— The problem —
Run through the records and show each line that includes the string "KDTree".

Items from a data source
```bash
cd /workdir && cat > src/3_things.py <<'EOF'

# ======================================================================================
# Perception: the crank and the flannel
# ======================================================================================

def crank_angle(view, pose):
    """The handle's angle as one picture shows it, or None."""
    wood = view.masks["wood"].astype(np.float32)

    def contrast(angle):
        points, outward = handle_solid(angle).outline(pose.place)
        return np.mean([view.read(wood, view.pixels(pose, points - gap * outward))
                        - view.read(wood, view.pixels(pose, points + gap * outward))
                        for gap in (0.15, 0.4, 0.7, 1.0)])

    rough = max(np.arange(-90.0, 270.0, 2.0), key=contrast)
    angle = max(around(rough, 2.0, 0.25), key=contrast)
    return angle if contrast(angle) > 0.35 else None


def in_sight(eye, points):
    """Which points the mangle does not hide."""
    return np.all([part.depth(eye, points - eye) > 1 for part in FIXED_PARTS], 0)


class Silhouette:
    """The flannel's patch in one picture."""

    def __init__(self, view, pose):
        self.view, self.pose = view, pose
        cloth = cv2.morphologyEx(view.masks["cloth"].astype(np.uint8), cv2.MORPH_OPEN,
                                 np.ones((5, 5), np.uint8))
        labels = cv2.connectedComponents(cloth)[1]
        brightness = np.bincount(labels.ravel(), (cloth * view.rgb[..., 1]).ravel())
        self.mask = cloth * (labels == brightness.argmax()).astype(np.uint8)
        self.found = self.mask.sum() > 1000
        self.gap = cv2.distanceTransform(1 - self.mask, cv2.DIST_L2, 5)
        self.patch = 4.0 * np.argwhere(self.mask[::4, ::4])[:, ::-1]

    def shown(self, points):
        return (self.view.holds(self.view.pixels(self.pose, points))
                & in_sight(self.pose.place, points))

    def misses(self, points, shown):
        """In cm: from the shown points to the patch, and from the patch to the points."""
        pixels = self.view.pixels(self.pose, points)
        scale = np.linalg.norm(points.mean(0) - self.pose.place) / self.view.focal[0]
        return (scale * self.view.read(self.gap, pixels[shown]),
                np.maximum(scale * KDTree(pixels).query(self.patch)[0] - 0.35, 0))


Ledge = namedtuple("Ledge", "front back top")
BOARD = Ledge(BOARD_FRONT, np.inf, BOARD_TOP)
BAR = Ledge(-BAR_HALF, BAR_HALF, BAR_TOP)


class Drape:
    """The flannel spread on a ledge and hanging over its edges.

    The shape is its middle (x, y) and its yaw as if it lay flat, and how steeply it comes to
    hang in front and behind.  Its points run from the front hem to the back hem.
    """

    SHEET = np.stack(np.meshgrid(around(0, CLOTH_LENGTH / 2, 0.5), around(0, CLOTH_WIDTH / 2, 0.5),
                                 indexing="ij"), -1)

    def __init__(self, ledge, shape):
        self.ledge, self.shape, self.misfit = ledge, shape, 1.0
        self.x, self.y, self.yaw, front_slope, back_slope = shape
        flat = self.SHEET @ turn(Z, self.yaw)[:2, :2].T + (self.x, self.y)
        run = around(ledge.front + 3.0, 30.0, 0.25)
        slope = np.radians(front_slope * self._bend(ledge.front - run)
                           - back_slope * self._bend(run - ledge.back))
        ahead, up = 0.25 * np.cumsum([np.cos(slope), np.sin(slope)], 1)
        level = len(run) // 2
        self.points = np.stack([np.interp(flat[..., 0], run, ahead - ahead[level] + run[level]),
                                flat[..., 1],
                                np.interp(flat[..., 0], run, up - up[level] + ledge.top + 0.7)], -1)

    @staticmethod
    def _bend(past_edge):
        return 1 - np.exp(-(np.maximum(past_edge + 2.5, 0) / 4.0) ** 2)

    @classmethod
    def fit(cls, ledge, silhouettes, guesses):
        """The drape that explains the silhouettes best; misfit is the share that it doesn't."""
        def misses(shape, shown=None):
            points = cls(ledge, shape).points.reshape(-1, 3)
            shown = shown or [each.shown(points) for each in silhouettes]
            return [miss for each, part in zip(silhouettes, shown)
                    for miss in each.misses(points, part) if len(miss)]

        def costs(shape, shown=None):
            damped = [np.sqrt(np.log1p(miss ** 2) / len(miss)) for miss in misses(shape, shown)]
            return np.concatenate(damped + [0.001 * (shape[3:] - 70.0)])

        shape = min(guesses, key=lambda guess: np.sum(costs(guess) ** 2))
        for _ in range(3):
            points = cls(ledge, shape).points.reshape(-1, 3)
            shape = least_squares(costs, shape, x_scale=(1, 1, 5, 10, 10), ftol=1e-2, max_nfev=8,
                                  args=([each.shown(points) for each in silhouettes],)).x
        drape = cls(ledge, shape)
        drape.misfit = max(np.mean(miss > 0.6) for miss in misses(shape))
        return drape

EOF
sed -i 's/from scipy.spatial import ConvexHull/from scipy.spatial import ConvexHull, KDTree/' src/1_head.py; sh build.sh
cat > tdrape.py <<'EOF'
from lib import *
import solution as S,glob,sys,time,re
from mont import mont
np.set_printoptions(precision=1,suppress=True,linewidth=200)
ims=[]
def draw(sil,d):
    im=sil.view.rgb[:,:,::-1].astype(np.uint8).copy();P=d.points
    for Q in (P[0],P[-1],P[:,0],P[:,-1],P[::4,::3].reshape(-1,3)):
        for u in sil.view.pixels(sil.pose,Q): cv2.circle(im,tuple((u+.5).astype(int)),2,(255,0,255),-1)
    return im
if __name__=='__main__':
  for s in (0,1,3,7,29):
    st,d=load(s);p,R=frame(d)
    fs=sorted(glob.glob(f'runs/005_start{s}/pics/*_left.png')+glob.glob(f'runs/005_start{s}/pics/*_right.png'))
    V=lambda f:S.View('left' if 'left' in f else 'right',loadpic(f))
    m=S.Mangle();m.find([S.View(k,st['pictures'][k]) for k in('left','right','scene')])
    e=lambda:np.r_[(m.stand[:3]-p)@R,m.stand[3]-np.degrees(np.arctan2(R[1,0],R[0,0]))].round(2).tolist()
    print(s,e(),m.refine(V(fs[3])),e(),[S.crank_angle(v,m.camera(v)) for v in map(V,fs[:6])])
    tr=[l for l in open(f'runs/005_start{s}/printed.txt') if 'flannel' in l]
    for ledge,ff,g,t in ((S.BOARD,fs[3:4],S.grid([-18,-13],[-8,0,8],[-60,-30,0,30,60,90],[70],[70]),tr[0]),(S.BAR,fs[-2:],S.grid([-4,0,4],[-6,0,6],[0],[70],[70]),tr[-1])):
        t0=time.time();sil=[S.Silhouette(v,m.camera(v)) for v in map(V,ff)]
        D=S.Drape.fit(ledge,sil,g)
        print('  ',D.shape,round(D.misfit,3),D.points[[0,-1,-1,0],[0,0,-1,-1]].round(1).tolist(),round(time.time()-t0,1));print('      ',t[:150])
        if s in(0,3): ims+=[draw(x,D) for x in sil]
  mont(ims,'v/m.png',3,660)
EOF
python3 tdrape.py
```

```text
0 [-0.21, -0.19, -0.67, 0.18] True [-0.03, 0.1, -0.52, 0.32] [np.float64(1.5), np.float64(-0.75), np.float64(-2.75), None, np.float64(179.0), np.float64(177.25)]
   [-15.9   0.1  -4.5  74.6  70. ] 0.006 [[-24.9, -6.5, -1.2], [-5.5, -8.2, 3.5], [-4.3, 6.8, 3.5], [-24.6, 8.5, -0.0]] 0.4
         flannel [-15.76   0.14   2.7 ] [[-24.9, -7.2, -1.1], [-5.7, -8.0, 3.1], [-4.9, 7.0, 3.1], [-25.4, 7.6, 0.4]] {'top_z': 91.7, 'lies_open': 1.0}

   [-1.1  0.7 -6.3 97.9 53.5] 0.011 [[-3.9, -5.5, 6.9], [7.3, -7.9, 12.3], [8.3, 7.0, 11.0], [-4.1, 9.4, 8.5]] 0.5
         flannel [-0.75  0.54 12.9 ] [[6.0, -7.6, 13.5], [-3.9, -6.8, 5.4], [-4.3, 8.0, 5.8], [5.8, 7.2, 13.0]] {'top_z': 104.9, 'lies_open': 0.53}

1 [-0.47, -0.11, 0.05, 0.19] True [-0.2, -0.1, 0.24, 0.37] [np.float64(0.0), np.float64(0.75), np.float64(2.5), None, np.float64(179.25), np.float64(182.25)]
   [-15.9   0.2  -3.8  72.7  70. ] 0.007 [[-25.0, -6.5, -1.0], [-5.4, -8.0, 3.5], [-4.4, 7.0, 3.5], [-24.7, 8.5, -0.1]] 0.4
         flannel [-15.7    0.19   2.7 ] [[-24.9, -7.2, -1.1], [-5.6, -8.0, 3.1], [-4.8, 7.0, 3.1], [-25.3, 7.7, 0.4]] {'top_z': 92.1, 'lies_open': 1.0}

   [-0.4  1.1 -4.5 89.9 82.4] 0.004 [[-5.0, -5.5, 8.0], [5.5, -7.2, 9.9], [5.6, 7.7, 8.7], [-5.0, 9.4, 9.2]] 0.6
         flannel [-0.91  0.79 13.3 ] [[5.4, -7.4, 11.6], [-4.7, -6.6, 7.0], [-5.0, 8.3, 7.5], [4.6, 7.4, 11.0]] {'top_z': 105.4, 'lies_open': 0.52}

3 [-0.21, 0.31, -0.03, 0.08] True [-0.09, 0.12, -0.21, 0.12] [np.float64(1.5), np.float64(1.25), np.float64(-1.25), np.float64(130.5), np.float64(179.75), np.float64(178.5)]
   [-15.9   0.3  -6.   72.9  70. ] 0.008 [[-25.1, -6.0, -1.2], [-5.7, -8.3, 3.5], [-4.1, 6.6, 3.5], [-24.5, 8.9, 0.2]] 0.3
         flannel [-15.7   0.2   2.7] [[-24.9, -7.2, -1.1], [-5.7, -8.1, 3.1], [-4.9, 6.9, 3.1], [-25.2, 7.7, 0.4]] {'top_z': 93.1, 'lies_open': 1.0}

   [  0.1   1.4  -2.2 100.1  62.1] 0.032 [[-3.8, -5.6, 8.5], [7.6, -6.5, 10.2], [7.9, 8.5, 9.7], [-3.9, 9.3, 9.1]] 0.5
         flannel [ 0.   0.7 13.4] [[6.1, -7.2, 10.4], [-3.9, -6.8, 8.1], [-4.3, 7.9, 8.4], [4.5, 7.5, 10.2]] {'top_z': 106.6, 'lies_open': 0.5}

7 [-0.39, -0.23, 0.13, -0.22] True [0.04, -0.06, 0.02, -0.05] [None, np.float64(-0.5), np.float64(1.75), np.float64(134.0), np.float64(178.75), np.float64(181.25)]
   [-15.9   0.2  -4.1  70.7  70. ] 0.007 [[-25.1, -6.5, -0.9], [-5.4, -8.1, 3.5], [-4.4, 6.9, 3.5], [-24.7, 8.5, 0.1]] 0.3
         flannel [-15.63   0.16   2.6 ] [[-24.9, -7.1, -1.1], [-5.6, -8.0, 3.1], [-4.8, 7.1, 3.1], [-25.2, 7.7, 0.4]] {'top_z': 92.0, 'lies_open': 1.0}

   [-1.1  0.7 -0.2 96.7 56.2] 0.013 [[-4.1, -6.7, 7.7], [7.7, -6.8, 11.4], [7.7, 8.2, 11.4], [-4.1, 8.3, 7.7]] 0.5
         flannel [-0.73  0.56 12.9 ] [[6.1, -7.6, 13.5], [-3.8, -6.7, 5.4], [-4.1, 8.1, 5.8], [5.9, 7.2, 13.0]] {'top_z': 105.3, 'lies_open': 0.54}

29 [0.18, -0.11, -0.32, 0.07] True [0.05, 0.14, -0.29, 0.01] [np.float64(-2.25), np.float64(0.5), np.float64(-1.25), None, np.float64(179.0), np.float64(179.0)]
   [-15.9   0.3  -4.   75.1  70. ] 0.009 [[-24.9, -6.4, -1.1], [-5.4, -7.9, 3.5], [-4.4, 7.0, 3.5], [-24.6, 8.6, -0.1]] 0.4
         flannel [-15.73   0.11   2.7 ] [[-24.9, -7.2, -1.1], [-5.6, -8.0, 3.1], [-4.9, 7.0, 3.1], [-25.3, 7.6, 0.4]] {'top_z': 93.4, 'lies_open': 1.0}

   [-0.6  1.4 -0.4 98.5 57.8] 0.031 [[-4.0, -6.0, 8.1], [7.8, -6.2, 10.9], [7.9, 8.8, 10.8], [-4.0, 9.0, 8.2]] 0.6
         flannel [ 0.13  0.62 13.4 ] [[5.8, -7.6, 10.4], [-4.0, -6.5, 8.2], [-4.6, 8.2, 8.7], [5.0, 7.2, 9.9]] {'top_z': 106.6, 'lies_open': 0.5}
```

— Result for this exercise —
                np.maximum(scale * KDTree(pixels).query(self.patch)[0] - 0.35, 0))
sed -i 's/from scipy.spatial import ConvexHull/from scipy.spatial import ConvexHull, KDTree/' src/1_head.py; sh build.sh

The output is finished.